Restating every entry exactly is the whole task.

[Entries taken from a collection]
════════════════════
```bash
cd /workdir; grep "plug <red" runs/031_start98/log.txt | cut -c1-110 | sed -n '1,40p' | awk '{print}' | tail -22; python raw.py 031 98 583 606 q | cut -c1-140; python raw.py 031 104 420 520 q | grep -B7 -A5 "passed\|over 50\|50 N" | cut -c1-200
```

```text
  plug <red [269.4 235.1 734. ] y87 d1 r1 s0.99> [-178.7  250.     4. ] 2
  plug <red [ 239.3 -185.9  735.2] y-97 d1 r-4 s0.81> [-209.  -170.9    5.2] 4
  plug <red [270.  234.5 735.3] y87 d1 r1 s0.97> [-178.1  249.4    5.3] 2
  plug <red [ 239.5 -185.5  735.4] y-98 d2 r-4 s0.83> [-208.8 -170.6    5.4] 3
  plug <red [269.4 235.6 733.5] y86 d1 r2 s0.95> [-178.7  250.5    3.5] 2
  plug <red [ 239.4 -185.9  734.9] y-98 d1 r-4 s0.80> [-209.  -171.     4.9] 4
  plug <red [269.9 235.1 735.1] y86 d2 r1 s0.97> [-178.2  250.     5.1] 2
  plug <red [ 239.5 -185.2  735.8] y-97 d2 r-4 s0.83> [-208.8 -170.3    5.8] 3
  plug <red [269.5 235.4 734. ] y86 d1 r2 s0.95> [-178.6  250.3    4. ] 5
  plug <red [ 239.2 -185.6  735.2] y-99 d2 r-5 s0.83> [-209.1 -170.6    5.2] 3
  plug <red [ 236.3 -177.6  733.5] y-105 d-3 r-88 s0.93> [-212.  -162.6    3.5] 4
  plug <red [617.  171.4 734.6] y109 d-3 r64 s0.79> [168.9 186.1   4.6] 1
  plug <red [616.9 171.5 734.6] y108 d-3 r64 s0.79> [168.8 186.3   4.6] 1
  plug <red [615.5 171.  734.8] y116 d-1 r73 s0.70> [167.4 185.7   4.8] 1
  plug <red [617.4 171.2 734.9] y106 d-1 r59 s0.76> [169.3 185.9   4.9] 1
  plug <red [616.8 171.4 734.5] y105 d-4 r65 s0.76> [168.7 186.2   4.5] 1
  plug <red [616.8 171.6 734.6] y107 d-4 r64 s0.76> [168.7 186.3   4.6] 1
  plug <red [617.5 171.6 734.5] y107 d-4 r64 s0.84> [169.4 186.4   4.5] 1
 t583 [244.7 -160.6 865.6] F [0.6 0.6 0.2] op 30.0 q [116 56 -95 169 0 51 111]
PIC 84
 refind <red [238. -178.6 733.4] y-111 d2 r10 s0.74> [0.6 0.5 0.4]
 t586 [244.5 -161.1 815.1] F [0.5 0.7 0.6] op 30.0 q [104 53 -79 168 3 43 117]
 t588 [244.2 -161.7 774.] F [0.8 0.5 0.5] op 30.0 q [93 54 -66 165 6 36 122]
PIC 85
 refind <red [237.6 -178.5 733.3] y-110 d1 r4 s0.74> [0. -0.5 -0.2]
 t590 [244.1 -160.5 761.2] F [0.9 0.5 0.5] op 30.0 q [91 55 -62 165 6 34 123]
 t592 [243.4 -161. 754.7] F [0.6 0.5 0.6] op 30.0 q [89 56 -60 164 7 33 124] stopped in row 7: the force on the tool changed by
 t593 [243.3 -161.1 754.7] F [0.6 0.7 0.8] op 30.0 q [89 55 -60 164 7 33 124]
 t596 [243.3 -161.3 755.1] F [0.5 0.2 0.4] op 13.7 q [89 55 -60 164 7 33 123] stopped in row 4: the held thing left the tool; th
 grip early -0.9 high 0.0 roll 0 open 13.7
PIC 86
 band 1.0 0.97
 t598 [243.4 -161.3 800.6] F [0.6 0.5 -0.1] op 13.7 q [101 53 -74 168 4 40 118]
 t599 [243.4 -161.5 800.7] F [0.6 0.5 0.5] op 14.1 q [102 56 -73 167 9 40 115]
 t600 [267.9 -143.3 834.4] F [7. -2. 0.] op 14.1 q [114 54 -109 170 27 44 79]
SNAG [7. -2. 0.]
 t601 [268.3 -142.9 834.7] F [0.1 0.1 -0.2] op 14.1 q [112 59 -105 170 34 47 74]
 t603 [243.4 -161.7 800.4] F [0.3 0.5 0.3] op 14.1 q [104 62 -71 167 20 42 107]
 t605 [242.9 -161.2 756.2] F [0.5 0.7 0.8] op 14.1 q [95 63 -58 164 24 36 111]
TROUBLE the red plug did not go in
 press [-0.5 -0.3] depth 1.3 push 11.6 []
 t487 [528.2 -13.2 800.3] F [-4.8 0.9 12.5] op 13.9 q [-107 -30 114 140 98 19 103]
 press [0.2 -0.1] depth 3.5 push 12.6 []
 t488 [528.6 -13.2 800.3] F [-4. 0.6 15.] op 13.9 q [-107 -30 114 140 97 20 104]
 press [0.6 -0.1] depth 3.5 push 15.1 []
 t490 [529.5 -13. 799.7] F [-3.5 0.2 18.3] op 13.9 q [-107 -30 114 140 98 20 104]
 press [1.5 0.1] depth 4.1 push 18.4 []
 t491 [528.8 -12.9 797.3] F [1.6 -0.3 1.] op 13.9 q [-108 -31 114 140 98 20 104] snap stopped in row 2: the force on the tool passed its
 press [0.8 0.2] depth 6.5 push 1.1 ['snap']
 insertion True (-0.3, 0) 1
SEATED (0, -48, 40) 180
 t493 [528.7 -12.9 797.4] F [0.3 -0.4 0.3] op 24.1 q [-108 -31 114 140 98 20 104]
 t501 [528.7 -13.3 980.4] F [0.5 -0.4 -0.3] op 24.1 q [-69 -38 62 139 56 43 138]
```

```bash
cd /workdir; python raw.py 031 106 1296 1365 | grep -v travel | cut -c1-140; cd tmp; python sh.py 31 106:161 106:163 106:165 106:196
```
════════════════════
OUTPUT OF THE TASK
```bash
cd /workdir; grep "plug <red" runs/031_start98/log.txt | cut -c1-110 | sed -n '1,40p' | awk '{print}' | tail -22; python raw.py 031 98 583 606 q | cut -c1-140; python raw.py 031 104 420 520 q | grep -B7 -A5 "passed\|over 50\|50 N" | cut -c1-200
```

```text
  plug <red [269.4 235.1 734. ] y87 d1 r1 s0.99> [-178.7  250.     4. ] 2
  plug <red [ 239.3 -185.9  735.2] y-97 d1 r-4 s0.81> [-209.  -170.9    5.2] 4
  plug <red [270.  234.5 735.3] y87 d1 r1 s0.97> [-178.1  249.4    5.3] 2
  plug <red [ 239.5 -185.5  735.4] y-98 d2 r-4 s0.83> [-208.8 -170.6    5.4] 3
  plug <red [269.4 235.6 733.5] y86 d1 r2 s0.95> [-178.7  250.5    3.5] 2
  plug <red [ 239.4 -185.9  734.9] y-98 d1 r-4 s0.80> [-209.  -171.     4.9] 4
  plug <red [269.9 235.1 735.1] y86 d2 r1 s0.97> [-178.2  250.     5.1] 2
  plug <red [ 239.5 -185.2  735.8] y-97 d2 r-4 s0.83> [-208.8 -170.3    5.8] 3
  plug <red [269.5 235.4 734. ] y86 d1 r2 s0.95> [-178.6  250.3    4. ] 5
  plug <red [ 239.2 -185.6  735.2] y-99 d2 r-5 s0.83> [-209.1 -170.6    5.2] 3
  plug <red [ 236.3 -177.6  733.5] y-105 d-3 r-88 s0.93> [-212.  -162.6    3.5] 4
  plug <red [617.  171.4 734.6] y109 d-3 r64 s0.79> [168.9 186.1   4.6] 1
  plug <red [616.9 171.5 734.6] y108 d-3 r64 s0.79> [168.8 186.3   4.6] 1
  plug <red [615.5 171.  734.8] y116 d-1 r73 s0.70> [167.4 185.7   4.8] 1
  plug <red [617.4 171.2 734.9] y106 d-1 r59 s0.76> [169.3 185.9   4.9] 1
  plug <red [616.8 171.4 734.5] y105 d-4 r65 s0.76> [168.7 186.2   4.5] 1
  plug <red [616.8 171.6 734.6] y107 d-4 r64 s0.76> [168.7 186.3   4.6] 1
  plug <red [617.5 171.6 734.5] y107 d-4 r64 s0.84> [169.4 186.4   4.5] 1
 t583 [244.7 -160.6 865.6] F [0.6 0.6 0.2] op 30.0 q [116 56 -95 169 0 51 111]
PIC 84
 refind <red [238. -178.6 733.4] y-111 d2 r10 s0.74> [0.6 0.5 0.4]
 t586 [244.5 -161.1 815.1] F [0.5 0.7 0.6] op 30.0 q [104 53 -79 168 3 43 117]
 t588 [244.2 -161.7 774.] F [0.8 0.5 0.5] op 30.0 q [93 54 -66 165 6 36 122]
PIC 85
 refind <red [237.6 -178.5 733.3] y-110 d1 r4 s0.74> [0. -0.5 -0.2]
 t590 [244.1 -160.5 761.2] F [0.9 0.5 0.5] op 30.0 q [91 55 -62 165 6 34 123]
 t592 [243.4 -161. 754.7] F [0.6 0.5 0.6] op 30.0 q [89 56 -60 164 7 33 124] stopped in row 7: the force on the tool changed by
 t593 [243.3 -161.1 754.7] F [0.6 0.7 0.8] op 30.0 q [89 55 -60 164 7 33 124]
 t596 [243.3 -161.3 755.1] F [0.5 0.2 0.4] op 13.7 q [89 55 -60 164 7 33 123] stopped in row 4: the held thing left the tool; th
 grip early -0.9 high 0.0 roll 0 open 13.7
PIC 86
 band 1.0 0.97
 t598 [243.4 -161.3 800.6] F [0.6 0.5 -0.1] op 13.7 q [101 53 -74 168 4 40 118]
 t599 [243.4 -161.5 800.7] F [0.6 0.5 0.5] op 14.1 q [102 56 -73 167 9 40 115]
 t600 [267.9 -143.3 834.4] F [7. -2. 0.] op 14.1 q [114 54 -109 170 27 44 79]
SNAG [7. -2. 0.]
 t601 [268.3 -142.9 834.7] F [0.1 0.1 -0.2] op 14.1 q [112 59 -105 170 34 47 74]
 t603 [243.4 -161.7 800.4] F [0.3 0.5 0.3] op 14.1 q [104 62 -71 167 20 42 107]
 t605 [242.9 -161.2 756.2] F [0.5 0.7 0.8] op 14.1 q [95 63 -58 164 24 36 111]
TROUBLE the red plug did not go in
 press [-0.5 -0.3] depth 1.3 push 11.6 []
 t487 [528.2 -13.2 800.3] F [-4.8 0.9 12.5] op 13.9 q [-107 -30 114 140 98 19 103]
 press [0.2 -0.1] depth 3.5 push 12.6 []
 t488 [528.6 -13.2 800.3] F [-4. 0.6 15.] op 13.9 q [-107 -30 114 140 97 20 104]
 press [0.6 -0.1] depth 3.5 push 15.1 []
 t490 [529.5 -13. 799.7] F [-3.5 0.2 18.3] op 13.9 q [-107 -30 114 140 98 20 104]
 press [1.5 0.1] depth 4.1 push 18.4 []
 t491 [528.8 -12.9 797.3] F [1.6 -0.3 1.] op 13.9 q [-108 -31 114 140 98 20 104] snap stopped in row 2: the force on the tool passed its
 press [0.8 0.2] depth 6.5 push 1.1 ['snap']
 insertion True (-0.3, 0) 1
SEATED (0, -48, 40) 180
 t493 [528.7 -12.9 797.4] F [0.3 -0.4 0.3] op 24.1 q [-108 -31 114 140 98 20 104]
 t501 [528.7 -13.3 980.4] F [0.5 -0.4 -0.3] op 24.1 q [-69 -38 62 139 56 43 138]
```

```bash
cd /workdir; python raw.py 031 106 1296 1365 | grep -v travel | cut -c1-140; cd tmp; python sh.py 31 106:161 106:163 106:165 106:196
```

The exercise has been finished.